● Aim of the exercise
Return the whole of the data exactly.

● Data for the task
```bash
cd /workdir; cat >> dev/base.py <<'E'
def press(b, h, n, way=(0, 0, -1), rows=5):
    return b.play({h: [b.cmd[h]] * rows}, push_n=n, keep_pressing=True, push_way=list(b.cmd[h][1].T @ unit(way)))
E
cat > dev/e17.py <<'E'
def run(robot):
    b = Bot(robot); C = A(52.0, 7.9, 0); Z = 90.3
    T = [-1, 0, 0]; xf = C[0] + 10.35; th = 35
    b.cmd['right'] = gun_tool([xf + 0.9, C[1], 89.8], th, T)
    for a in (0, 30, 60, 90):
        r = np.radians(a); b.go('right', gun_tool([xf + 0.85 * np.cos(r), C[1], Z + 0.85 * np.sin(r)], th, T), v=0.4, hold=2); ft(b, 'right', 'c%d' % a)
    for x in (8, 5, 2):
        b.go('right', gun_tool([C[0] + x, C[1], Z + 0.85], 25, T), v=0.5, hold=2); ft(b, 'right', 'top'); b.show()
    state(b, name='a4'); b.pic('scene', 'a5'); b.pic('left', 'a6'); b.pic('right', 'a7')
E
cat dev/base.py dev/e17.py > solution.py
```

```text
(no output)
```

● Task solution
```bash
cd /workdir; cat >> dev/base.py <<'E'
def press(b, h, n, way=(0, 0, -1), rows=5):
    return b.play({h: [b.cmd[h]] * rows}, push_n=n, keep_pressing=True, push_way=list(b.cmd[h][1].T @ unit(way)))
E
cat > dev/e17.py <<'E'
def run(robot):
    b = Bot(robot); C = A(52.0, 7.9, 0); Z = 90.3
    T = [-1, 0, 0]; xf = C[0] + 10.35; th = 35
    b.cmd['right'] = gun_tool([xf + 0.9, C[1], 89.8], th, T)
    for a in (0, 30, 60, 90):
        r = np.radians(a); b.go('right', gun_tool([xf + 0.85 * np.cos(r), C[1], Z + 0.85 * np.sin(r)], th, T), v=0.4, hold=2); ft(b, 'right', 'c%d' % a)
    for x in (8, 5, 2):
        b.go('right', gun_tool([C[0] + x, C[1], Z + 0.85], 25, T), v=0.5, hold=2); ft(b, 'right', 'top'); b.show()
    state(b, name='a4'); b.pic('scene', 'a5'); b.pic('left', 'a6'); b.pic('right', 'a7')
E
cat dev/base.py dev/e17.py > solution.py
```

```text
(no output)
```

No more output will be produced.